TNB And The Regulatory Dialectic

Back in the 1980s Professor Edward Kane coined the term regulatory dialectic to capture the dynamics of how regulated financial institutions found innovative ways to circumvent regulations designed to restrict their behavior.

For example, banks adopted the one-bank holding company form in the late 1960s to avoid the restrictions on permissible activities. They subsequently used that device to create non-bank banks that also enabled them to cross state lines, avoiding the restrictions on interstate banking. The process led to a new era of nationwide banking that we now take for granted. Similarly, when Regulation Q restricted the rates that depository institutions could pay retail customers, money market mutual funds came into existence to solve that problem. And when federal law capped the amount of Federal Deposit Insurance an individual could receive to $250K per account, Promontory Financial Group (now a subsidiary of IBM), formed by former Comptroller of the Currency Eugene Ludwig and former Federal Reserve Board Vice Chairman Alan Blinder, found a way to pool accounts to expand deposit insurance coverage for large depositors far beyond the $250K limit.

The most recent example of the regulatory dialectic was the subject of an American Enterprise Institute program on December 2 in Washington, devoted to what is known as The Narrow Bank (TNB). The recently retired executive vice president of the Federal Reserve Bank of New York, Dr.

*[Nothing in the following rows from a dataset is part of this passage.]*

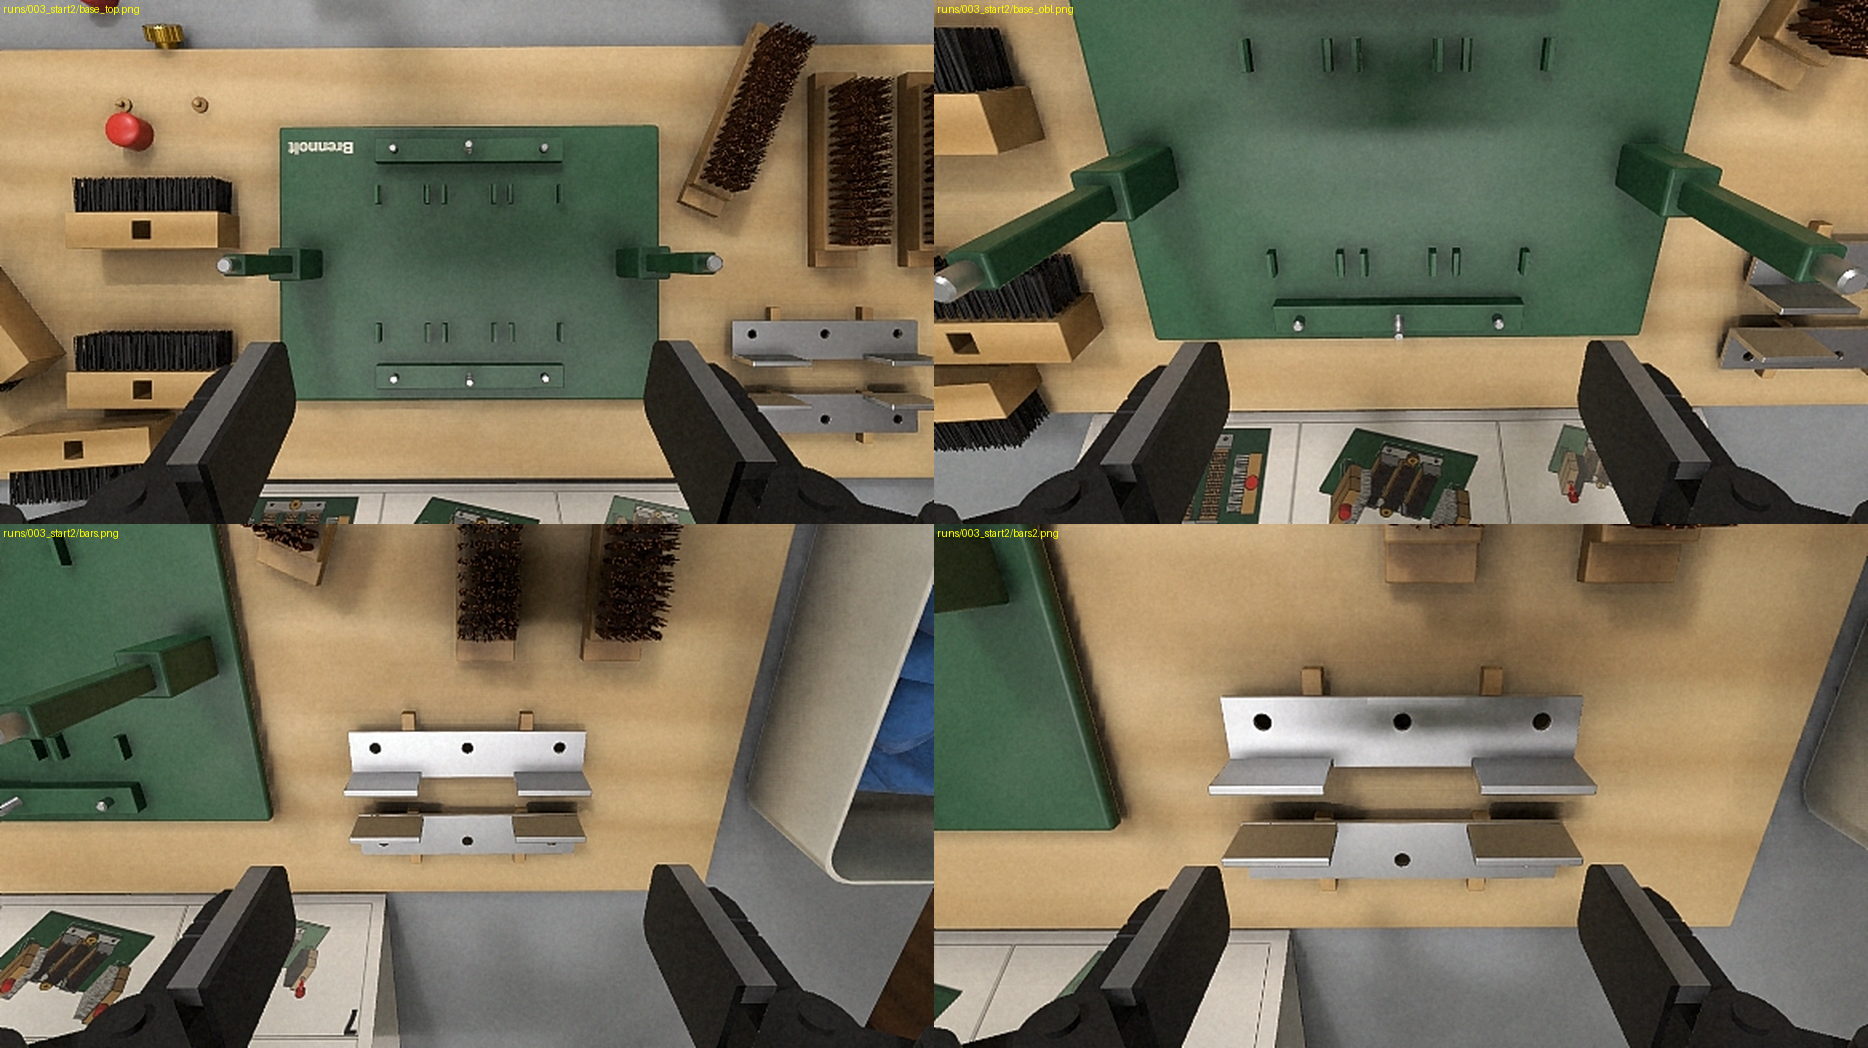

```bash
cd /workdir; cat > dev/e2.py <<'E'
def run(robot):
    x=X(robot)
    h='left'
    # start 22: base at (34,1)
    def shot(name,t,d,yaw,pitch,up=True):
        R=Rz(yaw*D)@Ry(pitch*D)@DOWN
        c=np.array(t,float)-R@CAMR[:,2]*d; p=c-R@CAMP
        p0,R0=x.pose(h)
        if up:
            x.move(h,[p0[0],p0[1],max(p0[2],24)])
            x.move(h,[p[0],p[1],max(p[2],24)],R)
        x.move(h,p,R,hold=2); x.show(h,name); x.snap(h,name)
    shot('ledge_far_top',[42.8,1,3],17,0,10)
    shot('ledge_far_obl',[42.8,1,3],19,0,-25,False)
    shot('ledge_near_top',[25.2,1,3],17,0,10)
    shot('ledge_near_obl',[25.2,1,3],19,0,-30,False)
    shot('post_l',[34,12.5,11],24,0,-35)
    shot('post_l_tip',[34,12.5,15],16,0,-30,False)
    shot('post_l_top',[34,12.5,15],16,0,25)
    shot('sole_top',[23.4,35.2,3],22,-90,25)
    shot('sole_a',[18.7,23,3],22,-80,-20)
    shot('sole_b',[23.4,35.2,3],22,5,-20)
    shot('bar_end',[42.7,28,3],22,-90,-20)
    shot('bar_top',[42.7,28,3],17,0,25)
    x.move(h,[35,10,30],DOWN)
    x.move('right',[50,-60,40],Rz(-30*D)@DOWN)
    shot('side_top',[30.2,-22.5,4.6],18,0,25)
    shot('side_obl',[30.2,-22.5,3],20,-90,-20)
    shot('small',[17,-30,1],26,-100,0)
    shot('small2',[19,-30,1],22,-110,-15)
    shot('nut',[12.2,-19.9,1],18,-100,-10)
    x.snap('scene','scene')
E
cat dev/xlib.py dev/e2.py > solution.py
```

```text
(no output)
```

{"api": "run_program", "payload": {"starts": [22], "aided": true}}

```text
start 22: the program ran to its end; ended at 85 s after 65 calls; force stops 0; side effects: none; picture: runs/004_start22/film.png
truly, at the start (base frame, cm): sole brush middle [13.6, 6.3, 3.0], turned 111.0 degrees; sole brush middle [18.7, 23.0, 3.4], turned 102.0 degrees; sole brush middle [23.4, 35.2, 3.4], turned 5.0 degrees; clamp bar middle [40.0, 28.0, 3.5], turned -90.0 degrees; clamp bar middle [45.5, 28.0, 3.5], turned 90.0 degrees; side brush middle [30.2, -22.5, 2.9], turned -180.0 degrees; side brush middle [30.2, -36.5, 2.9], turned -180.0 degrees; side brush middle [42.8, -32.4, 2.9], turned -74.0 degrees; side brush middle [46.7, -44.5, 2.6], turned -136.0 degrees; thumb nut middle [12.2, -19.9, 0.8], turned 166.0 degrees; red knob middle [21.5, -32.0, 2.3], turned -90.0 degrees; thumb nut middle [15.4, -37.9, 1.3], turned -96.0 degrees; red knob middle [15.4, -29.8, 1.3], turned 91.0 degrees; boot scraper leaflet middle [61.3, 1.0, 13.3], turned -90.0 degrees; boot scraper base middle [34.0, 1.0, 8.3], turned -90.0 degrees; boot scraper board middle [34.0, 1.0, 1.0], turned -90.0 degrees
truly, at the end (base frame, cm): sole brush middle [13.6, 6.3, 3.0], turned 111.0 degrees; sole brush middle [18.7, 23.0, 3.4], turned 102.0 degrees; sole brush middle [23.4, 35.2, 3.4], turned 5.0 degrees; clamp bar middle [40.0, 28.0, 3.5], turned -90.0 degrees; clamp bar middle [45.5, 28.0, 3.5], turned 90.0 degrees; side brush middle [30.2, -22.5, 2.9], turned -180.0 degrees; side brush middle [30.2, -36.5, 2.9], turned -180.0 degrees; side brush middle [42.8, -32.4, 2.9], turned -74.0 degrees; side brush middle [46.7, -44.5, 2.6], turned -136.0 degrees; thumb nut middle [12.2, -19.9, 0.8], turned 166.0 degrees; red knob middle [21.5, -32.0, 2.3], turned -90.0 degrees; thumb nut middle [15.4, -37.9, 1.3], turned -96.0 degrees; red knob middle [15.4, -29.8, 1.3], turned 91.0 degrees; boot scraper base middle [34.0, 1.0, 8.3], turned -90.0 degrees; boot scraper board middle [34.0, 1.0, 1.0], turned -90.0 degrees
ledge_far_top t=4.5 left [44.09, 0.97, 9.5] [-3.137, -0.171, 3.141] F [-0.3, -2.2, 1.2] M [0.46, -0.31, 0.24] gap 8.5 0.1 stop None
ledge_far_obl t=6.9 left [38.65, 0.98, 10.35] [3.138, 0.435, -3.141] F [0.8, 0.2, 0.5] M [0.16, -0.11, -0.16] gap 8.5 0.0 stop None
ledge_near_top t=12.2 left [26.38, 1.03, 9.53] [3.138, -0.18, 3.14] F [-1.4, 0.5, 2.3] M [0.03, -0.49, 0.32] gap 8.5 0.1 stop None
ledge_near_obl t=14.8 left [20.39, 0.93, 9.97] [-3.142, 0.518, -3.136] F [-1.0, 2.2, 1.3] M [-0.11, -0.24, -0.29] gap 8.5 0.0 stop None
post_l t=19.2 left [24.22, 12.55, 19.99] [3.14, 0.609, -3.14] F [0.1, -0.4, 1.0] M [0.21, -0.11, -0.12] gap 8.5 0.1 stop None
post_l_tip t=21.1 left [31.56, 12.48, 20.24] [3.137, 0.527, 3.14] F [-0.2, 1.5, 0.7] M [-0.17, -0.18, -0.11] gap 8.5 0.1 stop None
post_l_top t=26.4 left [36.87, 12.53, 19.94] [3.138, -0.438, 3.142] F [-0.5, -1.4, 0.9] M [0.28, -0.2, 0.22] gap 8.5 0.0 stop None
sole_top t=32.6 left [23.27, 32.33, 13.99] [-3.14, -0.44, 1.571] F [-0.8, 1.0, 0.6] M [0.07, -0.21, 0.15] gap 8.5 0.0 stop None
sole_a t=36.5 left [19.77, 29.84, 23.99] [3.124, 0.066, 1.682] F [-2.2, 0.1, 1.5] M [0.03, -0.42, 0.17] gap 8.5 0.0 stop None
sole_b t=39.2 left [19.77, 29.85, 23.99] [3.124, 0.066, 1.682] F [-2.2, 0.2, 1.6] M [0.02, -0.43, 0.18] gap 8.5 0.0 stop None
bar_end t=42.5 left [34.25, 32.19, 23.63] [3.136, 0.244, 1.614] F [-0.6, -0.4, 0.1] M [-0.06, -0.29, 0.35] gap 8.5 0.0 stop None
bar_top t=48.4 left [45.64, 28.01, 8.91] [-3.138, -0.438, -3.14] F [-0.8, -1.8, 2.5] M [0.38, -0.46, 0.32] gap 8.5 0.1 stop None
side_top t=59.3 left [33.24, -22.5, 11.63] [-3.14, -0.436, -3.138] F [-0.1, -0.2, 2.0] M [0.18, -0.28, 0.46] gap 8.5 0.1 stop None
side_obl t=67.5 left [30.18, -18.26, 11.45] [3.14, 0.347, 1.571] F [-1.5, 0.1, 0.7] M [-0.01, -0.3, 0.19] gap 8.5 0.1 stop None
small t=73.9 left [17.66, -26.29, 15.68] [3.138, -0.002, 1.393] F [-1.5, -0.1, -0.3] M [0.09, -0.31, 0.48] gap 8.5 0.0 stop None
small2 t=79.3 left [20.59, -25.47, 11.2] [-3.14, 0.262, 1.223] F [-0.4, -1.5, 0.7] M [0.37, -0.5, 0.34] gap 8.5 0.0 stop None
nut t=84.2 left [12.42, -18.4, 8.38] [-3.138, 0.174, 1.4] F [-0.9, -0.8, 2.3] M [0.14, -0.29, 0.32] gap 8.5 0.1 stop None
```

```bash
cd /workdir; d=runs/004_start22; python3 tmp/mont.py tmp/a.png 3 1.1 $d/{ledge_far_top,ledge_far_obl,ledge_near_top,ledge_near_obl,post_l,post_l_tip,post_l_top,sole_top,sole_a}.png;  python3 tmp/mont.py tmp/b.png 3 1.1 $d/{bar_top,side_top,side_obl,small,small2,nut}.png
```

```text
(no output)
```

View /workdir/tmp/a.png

James McAndrews, is now chairman of a newly licensed, uninsured, special-purpose wholesale bank in the State of Connecticut that has applied to the Federal Reserve Bank of New York for a master account. TNB would only do one thing: It would accept deposits from large accredited investors, namely the GSEs, Federal Home Loan Banks, money market mutual funds and selective other large investors; deposit those funds in the master reserve account at the Federal Reserve Bank of New York; receive an interest payment (known as interest on excess reserves [IOER]) from the Bank on those funds; and transfer all that interest to the depositing institutions, less a small fee for the service. So what is the regulatory avoidance? GSEs and Federal Home Loan Banks are permitted to hold deposits at the Fed, which serves as their fiscal agent, but they are not permitted to receive interest on those accounts.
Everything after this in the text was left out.